The UE 101A may include computing devices, such as desktop computers, laptop computers, personal digital assistants (PDAs) , tablet computers, smart televisions (e.g., televisions connected to the Internet) , set-top boxes, game consoles, security systems (including security cameras) , vehicle on-board computers, network devices (e.g., routers, switches, modems) , or the like. According to an embodiment of the present disclosure, UE 101A may include a portable wireless communication device, a smart phone, a cellular telephone, a flip phone, a device having a subscriber identity module, a personal computer, a selective call receiver, or any other device that is capable of sending and receiving communication signals on a wireless network. In some embodiments, UE 101A may include wearable devices, such as smart watches, fitness bands, optical head-mounted displays, or the like. Moreover, UE 101A may be referred to as subscriber units, mobiles, mobile stations, users, terminals, mobile terminals, wireless terminals, fixed terminals, subscriber stations, user terminals, a device, or by other terminology used in the art.

BS 102A may be distributed over a geographic region. In certain embodiments of the present disclosure, BS 102A may also be referred to as an access point, an access terminal, a base, a base unit, a macro cell, a node-B, an evolved node B (eNB) , a gNB, a home node-B, a relay node, or a device, or described using other terminology used in the art. The BS 102A is generally a part of a radio access network that may include one or more controllers communicably coupled to one or more corresponding BS 102A. BS 102A may communicate with UE 101A via Uu interface. For example, BS 102A may transmit downlink (DL) communication signals to UE 101A, and may receive uplink (UL) communication signals from UE 101A.

TRP 103A may be antenna units, which may be fixed on the Earth, and may always be available. TRP 103A may belong to BS 102A, and BS 102A may only need to provide the location of TRP 103A, for example, the location in 3D coordinates once to the positioning server 104A.

TRP 103A may transmit DL positioning signals for measurements to the UE, and may receive UL positioning signals for measurements from the UE. The measurement results at TRP 103A may be transmitted to the positioning server 104A. The measurement results at UE 101A may also be transmitted to the positioning server 104A. Based on these measurement results from one or more TRPs and the UE, as well as the location of the one or more TRPs, the position of the UE may be determined by the positioning server 104A.

Positioning server 104A may be a location management function (LMF) entity in 5G network, which may be an entity in the core network that may determine the geographical location information of UE by measuring wireless signals.

As shown in Fig. 1B, the network includes a UE 101B, a BS 102B, a TRP 103B, and a positioning server 104B. Although only one UE 101B, one BS 102B, one TRP 103B, and one positioning server 104B are depicted in Fig. 1B, it is contemplated that any number of UEs, BSs, TRPs, or positioning servers may be included in the wireless communication system.

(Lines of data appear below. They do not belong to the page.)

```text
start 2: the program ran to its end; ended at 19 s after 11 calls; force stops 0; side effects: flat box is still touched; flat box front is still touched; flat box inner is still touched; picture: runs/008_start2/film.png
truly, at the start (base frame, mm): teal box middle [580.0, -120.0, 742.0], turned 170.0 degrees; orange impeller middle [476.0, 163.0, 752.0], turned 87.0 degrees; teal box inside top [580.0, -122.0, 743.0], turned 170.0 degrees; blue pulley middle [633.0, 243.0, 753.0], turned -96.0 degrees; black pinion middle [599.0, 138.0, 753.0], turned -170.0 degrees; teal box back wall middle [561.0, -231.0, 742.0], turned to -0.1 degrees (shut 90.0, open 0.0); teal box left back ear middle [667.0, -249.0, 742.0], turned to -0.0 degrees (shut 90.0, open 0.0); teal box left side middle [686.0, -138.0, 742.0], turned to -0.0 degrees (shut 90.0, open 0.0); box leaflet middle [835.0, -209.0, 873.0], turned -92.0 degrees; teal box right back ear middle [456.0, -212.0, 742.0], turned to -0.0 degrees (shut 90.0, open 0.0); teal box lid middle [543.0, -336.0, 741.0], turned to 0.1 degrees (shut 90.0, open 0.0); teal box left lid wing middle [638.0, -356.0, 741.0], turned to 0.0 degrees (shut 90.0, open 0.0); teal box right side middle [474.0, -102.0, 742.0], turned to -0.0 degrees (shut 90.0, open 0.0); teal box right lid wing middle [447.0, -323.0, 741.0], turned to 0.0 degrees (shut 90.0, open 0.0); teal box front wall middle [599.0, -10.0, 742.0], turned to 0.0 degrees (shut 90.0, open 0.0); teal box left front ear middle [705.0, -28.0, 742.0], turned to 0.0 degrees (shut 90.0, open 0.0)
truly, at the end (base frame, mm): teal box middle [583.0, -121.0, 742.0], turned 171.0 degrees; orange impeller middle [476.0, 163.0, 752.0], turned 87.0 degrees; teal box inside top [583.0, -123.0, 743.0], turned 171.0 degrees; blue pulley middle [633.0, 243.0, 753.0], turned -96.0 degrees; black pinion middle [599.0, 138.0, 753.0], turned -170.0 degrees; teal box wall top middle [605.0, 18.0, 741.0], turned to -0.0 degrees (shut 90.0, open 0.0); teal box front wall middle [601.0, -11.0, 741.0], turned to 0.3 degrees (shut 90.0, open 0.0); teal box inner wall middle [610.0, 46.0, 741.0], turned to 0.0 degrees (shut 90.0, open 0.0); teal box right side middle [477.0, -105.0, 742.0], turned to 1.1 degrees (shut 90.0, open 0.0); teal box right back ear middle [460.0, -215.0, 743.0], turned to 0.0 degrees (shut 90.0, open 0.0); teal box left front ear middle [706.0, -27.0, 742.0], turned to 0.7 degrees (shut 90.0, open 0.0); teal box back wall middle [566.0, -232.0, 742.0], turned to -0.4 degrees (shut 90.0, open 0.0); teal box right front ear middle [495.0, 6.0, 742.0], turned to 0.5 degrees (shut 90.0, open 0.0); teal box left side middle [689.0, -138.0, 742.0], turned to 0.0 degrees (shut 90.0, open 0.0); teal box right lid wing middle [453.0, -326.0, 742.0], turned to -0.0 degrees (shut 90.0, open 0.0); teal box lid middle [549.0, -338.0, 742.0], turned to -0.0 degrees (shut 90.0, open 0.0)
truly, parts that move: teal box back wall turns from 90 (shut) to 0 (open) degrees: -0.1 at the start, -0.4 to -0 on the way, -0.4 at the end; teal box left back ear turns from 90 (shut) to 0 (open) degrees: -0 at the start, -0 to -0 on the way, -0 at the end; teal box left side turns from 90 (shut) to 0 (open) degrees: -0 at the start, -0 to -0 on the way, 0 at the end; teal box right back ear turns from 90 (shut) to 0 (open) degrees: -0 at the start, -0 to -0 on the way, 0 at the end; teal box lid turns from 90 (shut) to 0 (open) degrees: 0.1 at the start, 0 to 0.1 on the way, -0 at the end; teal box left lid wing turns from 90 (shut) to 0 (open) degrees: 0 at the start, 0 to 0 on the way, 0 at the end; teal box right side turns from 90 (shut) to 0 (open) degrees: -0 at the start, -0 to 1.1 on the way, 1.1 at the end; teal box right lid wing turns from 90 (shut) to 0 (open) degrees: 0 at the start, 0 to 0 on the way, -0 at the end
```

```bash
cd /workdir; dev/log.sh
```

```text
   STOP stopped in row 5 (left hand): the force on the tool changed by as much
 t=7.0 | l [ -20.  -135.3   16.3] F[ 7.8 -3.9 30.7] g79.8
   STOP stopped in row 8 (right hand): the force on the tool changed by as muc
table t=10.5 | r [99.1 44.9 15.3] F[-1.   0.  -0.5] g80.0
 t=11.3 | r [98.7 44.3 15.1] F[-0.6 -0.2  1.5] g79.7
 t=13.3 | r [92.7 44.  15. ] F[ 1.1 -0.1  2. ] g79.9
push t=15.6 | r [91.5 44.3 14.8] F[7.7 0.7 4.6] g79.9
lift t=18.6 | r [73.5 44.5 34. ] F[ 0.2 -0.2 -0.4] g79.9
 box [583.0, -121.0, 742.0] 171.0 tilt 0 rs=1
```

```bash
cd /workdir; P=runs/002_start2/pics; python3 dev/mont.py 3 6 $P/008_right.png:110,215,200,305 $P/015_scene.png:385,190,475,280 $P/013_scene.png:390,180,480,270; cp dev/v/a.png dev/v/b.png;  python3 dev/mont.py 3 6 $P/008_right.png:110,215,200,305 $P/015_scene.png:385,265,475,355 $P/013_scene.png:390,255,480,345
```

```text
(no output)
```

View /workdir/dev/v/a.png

UE 101B may be similar with UE 101A. In addition, UE 101B may communicate directly with TRP 103B via a service link. TRP 103B may be a satellite, such as a LEO satellite, an MEO satellite, a GEO satellite, or a highly elliptical orbiting (HEO) satellite.

Referring still to Fig. 1B, TRP 103B provides a geographic cell for serving UE 101B located in the geographic cell. In Fig. 1B, UE 101B may be a normal mobile terminal 101, which can wirelessly communicate with TRP 103B via a communications link, such as service link or radio link in accordance with a NR access technology (e.g., a NR-Uu interface) . TRP 103B may also communicate with a gateway or earth station via a communication link, which may be a feeder link or radio link in accordance with NR access technologies or other technologies. In accordance with various embodiments, TRP 103B may be implemented with either a transparent or a regenerative payload. When the satellite carries a "transparent" payload, it performs only radio frequency filtering, frequency conversion and/or amplification of signals on board. Hence, the waveform signal repeated by the payload is un-changed. When a satellite carries a regenerative payload, in addition to performing radio frequency filtering, frequency conversion and amplification, it performs other signal processing functions such as demodulation/decoding, switching and/or routing, coding/decoding and modulation/demodulation on board as well. In other words, for a satellite with a regenerative payload (i.e., all or part of base station functions (e.g., a gNB, eNB, etc. ) are implemented on board. Hereinafter in the present disclosure, TRP 103B may also be referred to as a RAN node, which may include a satellite with a regenerative payload or a satellite with a regenerative payload. The RAN node may act as an access node, while in some other embodiments of the present disclosure, TRP 103B may also act as a BS.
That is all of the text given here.